Interlayer electronic coupling in MoSe2/PdSe2 heterostructures redistributes excitons to boost A-exciton emission sixfold.

A machine-rendered reading of the paper's core claim, the machinery that carries it, and where it could break.

The paper shows that stacking monolayer MoSe2 with PdSe2 in a type-I van der Waals heterostructure creates interlayer electronic coupling. This coupling quenches the higher-energy B-exciton while strongly enhancing emission from the radiative A-exciton at room temperature. The result is a sixfold increase in photoluminescence intensity and a rise in quantum yield from about 1 percent to 6 percent. Measurements across power, temperature, and excitation wavelengths indicate that exciton populations are redirected toward radiative decay paths and that exciton-exciton annihilation is suppressed.

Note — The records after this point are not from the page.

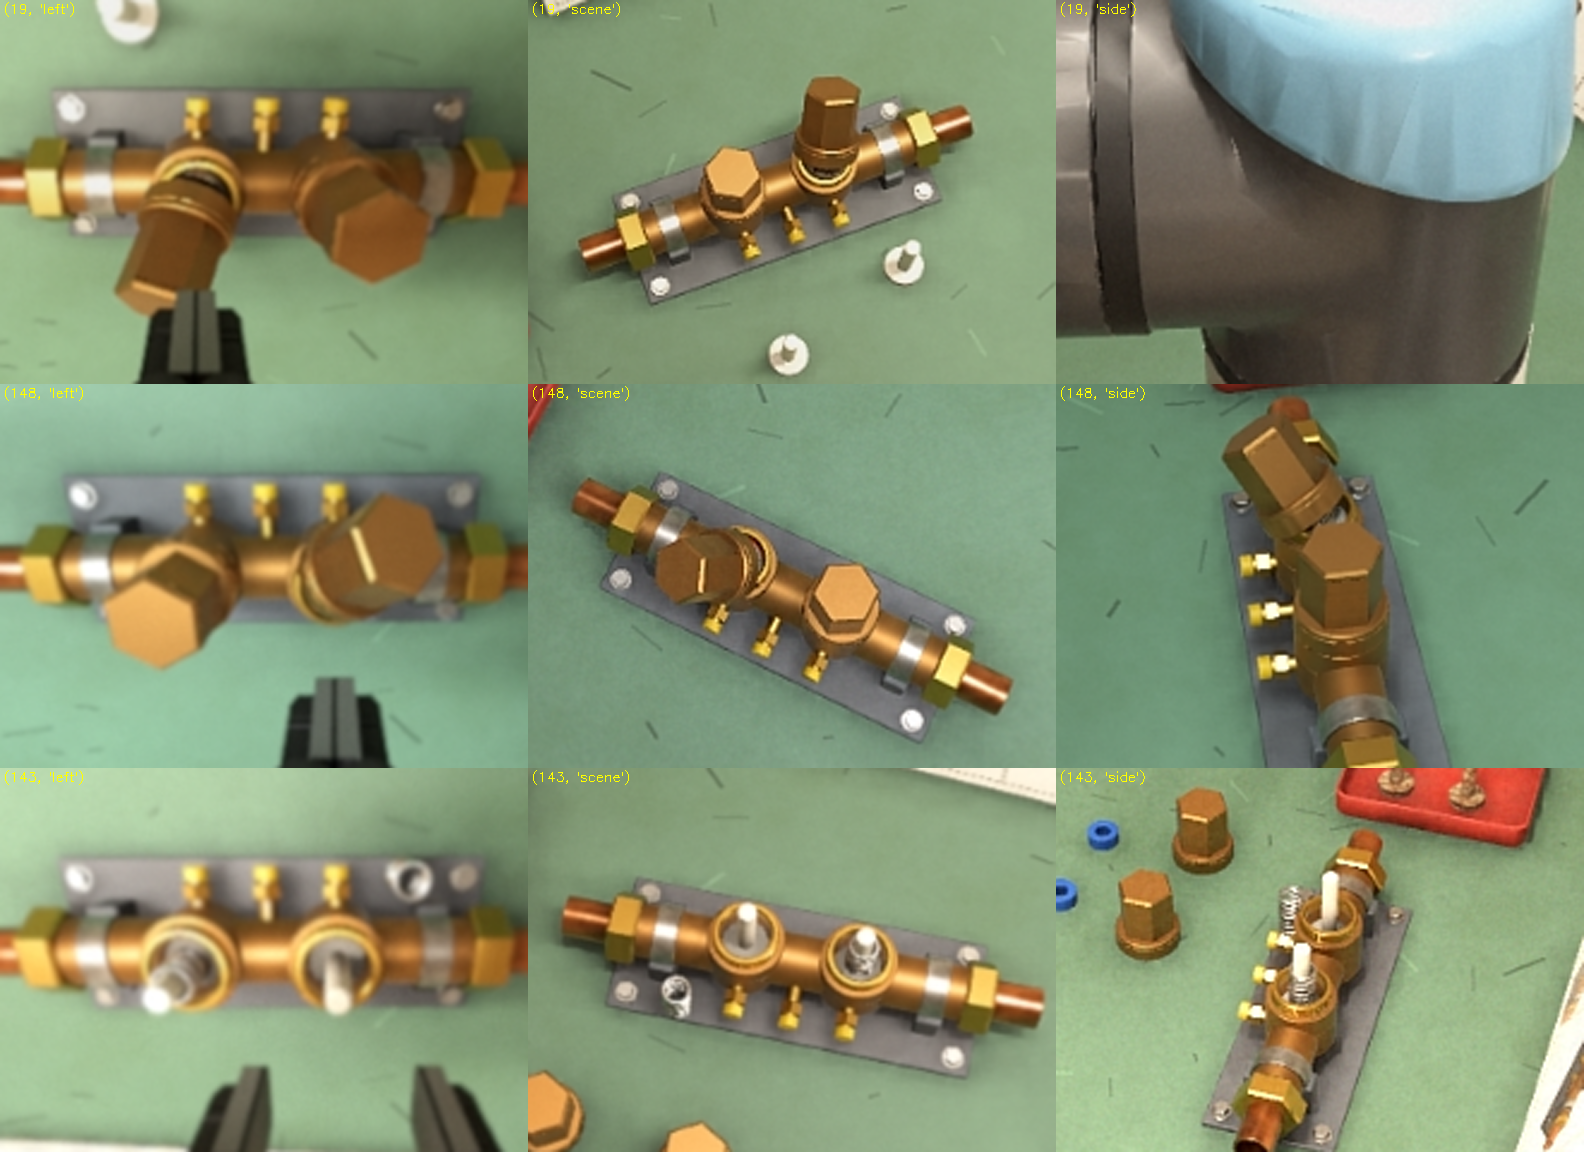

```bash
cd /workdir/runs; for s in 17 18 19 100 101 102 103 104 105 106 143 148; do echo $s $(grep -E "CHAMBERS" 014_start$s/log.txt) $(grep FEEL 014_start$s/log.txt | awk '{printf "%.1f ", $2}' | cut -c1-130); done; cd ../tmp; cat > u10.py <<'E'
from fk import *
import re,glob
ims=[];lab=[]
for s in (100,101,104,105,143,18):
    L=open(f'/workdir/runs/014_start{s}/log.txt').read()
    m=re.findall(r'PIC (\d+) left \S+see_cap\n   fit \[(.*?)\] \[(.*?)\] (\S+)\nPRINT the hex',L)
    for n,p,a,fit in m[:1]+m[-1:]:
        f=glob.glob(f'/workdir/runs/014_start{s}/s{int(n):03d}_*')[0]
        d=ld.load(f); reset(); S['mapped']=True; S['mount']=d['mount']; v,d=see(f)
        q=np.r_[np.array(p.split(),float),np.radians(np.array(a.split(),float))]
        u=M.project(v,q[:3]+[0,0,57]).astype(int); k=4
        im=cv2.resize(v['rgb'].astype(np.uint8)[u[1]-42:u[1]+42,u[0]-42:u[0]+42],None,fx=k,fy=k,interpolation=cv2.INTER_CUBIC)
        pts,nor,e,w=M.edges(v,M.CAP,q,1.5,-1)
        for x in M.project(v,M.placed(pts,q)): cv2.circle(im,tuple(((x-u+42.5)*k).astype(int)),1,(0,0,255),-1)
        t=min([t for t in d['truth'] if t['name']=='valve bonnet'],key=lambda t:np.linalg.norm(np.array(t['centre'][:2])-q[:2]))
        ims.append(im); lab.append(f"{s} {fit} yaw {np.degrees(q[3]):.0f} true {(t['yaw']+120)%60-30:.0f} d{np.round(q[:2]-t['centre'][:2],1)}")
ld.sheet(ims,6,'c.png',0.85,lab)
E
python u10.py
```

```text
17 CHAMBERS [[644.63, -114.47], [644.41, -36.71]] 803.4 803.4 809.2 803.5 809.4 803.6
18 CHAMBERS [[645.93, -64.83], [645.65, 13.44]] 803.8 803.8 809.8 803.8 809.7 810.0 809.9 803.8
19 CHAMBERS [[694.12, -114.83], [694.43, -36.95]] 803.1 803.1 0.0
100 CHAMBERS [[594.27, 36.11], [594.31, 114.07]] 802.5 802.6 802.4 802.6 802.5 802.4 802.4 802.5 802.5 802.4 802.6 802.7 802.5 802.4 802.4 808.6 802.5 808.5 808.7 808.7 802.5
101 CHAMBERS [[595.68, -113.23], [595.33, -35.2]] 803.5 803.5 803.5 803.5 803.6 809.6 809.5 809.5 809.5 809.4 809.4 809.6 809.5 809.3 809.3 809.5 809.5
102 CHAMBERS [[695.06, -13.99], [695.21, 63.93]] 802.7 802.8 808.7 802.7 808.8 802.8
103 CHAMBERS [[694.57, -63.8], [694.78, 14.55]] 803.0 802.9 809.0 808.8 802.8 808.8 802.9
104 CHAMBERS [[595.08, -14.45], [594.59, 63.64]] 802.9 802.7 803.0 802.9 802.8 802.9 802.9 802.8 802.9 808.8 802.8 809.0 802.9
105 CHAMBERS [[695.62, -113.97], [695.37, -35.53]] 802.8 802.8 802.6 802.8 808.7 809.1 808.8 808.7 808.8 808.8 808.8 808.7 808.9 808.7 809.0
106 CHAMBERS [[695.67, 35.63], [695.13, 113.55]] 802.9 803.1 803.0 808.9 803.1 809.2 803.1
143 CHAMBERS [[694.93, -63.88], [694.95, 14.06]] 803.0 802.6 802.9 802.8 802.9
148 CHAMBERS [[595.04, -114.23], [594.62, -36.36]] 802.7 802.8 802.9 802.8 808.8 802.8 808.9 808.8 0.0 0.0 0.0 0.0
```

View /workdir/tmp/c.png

The broadband nature of the enhancement suggests this is a general effect of the interface coupling rather than a tuned resonance.

Core claim

In the MoSe₂/PdSe₂ van der Waals heterostructure, interlayer electronic coupling redistributes exciton populations from the B-exciton to the lower-energy radiative A-exciton channel. This results in a pronounced enhancement of room-temperature A-exciton emission by a factor of approximately six, corresponding to a photoluminescence quantum yield of 6% compared to 1% in the isolated monolayer. Power-dependent measurements indicate reduced exciton-exciton annihilation, while temperature-dependent data show a crossover to quenched emission at low temperatures. Broadband photoluminescence excitation spectroscopy confirms the effect spans 450-725 nm, ruling out resonance-specific mechanisms.

What carries the argument

Interlayer electronic coupling in a type-I MoSe2/PdSe2 heterostructure that redistributes exciton populations toward the radiative A-exciton.

If this is right

  • Interlayer coupling provides an efficient route to enhance emission efficiency in two-dimensional semiconductors without chemical modification or applied strain.
  • Suppression of exciton-exciton annihilation occurs as a result of the population redistribution.
  • The enhancement is broadband, applying across excitation wavelengths from 450 to 725 nm.
  • Exciton relaxation pathways can be redirected at the van der Waals interface to favor radiative channels over non-radiative ones.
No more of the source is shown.